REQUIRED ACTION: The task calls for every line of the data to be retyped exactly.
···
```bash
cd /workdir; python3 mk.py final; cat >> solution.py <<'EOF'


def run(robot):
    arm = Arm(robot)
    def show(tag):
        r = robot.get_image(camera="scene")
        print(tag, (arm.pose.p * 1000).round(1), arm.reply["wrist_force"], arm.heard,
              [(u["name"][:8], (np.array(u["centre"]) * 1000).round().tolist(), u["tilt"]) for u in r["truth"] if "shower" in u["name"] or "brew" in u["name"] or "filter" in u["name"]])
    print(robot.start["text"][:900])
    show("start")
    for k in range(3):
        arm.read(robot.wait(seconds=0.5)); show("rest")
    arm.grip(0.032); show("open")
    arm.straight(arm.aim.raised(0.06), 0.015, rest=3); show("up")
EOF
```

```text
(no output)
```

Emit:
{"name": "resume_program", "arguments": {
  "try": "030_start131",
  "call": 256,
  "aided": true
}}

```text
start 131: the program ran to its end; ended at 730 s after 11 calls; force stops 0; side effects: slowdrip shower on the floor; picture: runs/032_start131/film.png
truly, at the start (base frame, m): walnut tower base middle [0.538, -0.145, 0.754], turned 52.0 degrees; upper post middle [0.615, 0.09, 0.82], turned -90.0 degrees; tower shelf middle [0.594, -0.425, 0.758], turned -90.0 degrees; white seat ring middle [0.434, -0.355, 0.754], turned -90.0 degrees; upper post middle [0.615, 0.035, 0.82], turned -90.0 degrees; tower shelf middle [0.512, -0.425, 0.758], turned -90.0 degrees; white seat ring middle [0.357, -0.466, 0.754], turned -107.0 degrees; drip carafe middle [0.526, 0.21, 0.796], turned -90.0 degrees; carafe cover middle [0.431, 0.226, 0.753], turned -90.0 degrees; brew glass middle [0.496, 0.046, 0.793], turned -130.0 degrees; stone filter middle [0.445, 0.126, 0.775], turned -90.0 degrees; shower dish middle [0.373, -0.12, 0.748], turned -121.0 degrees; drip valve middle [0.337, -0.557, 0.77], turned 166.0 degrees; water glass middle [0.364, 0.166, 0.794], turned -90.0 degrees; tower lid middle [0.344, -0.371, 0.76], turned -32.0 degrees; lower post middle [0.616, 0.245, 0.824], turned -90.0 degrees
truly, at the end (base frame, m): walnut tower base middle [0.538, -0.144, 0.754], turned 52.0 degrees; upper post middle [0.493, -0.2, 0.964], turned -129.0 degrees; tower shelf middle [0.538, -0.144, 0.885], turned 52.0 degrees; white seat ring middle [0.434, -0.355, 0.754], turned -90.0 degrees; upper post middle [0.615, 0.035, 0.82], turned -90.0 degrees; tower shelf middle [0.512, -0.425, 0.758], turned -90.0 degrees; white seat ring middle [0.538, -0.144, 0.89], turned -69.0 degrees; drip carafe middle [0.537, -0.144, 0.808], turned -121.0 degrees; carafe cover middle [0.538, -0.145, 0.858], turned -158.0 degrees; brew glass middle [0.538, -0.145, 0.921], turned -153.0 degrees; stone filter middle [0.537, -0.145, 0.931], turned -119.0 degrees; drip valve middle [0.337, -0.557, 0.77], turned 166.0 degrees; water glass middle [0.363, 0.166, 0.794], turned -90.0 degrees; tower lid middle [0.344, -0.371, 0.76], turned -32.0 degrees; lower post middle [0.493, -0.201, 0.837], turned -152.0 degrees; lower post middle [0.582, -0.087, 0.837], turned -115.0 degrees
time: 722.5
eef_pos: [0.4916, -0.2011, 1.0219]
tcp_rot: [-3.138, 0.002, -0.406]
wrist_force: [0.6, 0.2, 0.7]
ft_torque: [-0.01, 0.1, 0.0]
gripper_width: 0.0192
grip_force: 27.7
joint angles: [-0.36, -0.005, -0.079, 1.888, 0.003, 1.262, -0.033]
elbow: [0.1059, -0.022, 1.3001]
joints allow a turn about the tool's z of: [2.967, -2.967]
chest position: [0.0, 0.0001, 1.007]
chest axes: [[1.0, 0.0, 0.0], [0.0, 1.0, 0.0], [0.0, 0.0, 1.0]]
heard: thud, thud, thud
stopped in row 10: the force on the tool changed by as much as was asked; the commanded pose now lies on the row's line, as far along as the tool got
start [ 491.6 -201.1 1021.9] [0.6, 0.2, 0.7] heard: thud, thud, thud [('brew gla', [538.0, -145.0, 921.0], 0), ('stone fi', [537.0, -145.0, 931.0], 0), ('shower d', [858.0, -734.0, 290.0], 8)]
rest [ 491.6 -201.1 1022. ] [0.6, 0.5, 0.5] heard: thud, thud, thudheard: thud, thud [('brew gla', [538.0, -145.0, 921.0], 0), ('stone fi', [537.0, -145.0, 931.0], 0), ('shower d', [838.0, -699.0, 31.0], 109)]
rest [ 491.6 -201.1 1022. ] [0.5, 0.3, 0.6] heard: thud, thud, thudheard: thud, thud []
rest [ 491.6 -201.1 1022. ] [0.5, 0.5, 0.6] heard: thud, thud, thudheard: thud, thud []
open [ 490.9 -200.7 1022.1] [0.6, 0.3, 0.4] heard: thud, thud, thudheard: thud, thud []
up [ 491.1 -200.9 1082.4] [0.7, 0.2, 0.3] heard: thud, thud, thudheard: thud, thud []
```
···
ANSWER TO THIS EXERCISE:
```bash
cd /workdir; python3 mk.py final; cat >> solution.py <<'EOF'


def run(robot):
    arm = Arm(robot)
    def show(tag):
        r = robot.get_image(camera="scene")
        print(tag, (arm.pose.p * 1000).round(1), arm.reply["wrist_force"], arm.heard,
              [(u["name"][:8], (np.array(u["centre"]) * 1000).round().tolist(), u["tilt"]) for u in r["truth"] if "shower" in u["name"] or "brew" in u["name"] or "filter" in u["name"]])
    print(robot.start["text"][:900])
    show("start")
    for k in range(3):
        arm.read(robot.wait(seconds=0.5)); show("rest")
    arm.grip(0.032); show("open")
    arm.straight(arm.aim.raised(0.06), 0.015, rest=3); show("up")
EOF
```

```text
(no output)
```

Emit:
{"name": "resume_program", "arguments": {
  "try": "030_start131",
  "call": 256,
  "aided": true
}}

```text
start 131: the program ran to its end; ended at 730 s after 11 calls; force stops 0; side effects: slowdrip shower on the floor; picture: runs/032_start131/film.png
truly, at the start (base frame, m): walnut tower base middle [0.538, -0.145, 0.754], turned 52.0 degrees; upper post middle [0.615, 0.09, 0.82], turned -90.0 degrees; tower shelf middle [0.594, -0.425, 0.758], turned -90.0 degrees; white seat ring middle [0.434, -0.355, 0.754], turned -90.0 degrees; upper post middle [0.615, 0.035, 0.82], turned -90.0 degrees; tower shelf middle [0.512, -0.425, 0.758], turned -90.0 degrees; white seat ring middle [0.357, -0.466, 0.754], turned -107.0 degrees; drip carafe middle [0.526, 0.21, 0.796], turned -90.0 degrees; carafe cover middle [0.431, 0.226, 0.753], turned -90.0 degrees; brew glass middle [0.496, 0.046, 0.793], turned -130.0 degrees; stone filter middle [0.445, 0.126, 0.775], turned -90.0 degrees; shower dish middle [0.373, -0.12, 0.748], turned -121.0 degrees; drip valve middle [0.337, -0.557, 0.77], turned 166.0 degrees; water glass middle [0.364, 0.166, 0.794], turned -90.0 degrees; tower lid middle [0.344, -0.371, 0.76], turned -32.0 degrees; lower post middle [0.616, 0.245, 0.824], turned -90.0 degrees
truly, at the end (base frame, m): walnut tower base middle [0.538, -0.144, 0.754], turned 52.0 degrees; upper post middle [0.493, -0.2, 0.964], turned -129.0 degrees; tower shelf middle [0.538, -0.144, 0.885], turned 52.0 degrees; white seat ring middle [0.434, -0.355, 0.754], turned -90.0 degrees; upper post middle [0.615, 0.035, 0.82], turned -90.0 degrees; tower shelf middle [0.512, -0.425, 0.758], turned -90.0 degrees; white seat ring middle [0.538, -0.144, 0.89], turned -69.0 degrees; drip carafe middle [0.537, -0.144, 0.808], turned -121.0 degrees; carafe cover middle [0.538, -0.145, 0.858], turned -158.0 degrees; brew glass middle [0.538, -0.145, 0.921], turned -153.0 degrees; stone filter middle [0.537, -0.145, 0.931], turned -119.0 degrees; drip valve middle [0.337, -0.557, 0.77], turned 166.0 degrees; water glass middle [0.363, 0.166, 0.794], turned -90.0 degrees; tower lid middle [0.344, -0.371, 0.76], turned -32.0 degrees; lower post middle [0.493, -0.201, 0.837], turned -152.0 degrees; lower post middle [0.582, -0.087, 0.837], turned -115.0 degrees
time: 722.5
eef_pos: [0.4916, -0.2011, 1.0219]
tcp_rot: [-3.138, 0.002, -0.406]
wrist_force: [0.6, 0.2, 0.7]
ft_torque: [-0.01, 0.1, 0.0]
gripper_width: 0.0192
grip_force: 27.7
joint angles: [-0.36, -0.005, -0.079, 1.888, 0.003, 1.262, -0.033]
elbow: [0.1059, -0.022, 1.3001]
joints allow a turn about the tool's z of: [2.967, -2.967]
chest position: [0.0, 0.0001, 1.007]
chest axes: [[1.0, 0.0, 0.0], [0.0, 1.0, 0.0], [0.0, 0.0, 1.0]]
heard: thud, thud, thud
stopped in row 10: the force on the tool changed by as much as was asked; the commanded pose now lies on the row's line, as far along as the tool got
start [ 491.6 -201.1 1021.9] [0.6, 0.2, 0.7] heard: thud, thud, thud [('brew gla', [538.0, -145.0, 921.0], 0), ('stone fi', [537.0, -145.0, 931.0], 0), ('shower d', [858.0, -734.0, 290.0], 8)]
rest [ 491.6 -201.1 1022. ] [0.6, 0.5, 0.5] heard: thud, thud, thudheard: thud, thud [('brew gla', [538.0, -145.0, 921.0], 0), ('stone fi', [537.0, -145.0, 931.0], 0), ('shower d', [838.0, -699.0, 31.0], 109)]
rest [ 491.6 -201.1 1022. ] [0.5, 0.3, 0.6] heard: thud, thud, thudheard: thud, thud []
rest [ 491.6 -201.1 1022. ] [0.5, 0.5, 0.6] heard: thud, thud, thudheard: thud, thud []
open [ 490.9 -200.7 1022.1] [0.6, 0.3, 0.4] heard: thud, thud, thudheard: thud, thud []
up [ 491.1 -200.9 1082.4] [0.7, 0.2, 0.3] heard: thud, thud, thudheard: thud, thud []
```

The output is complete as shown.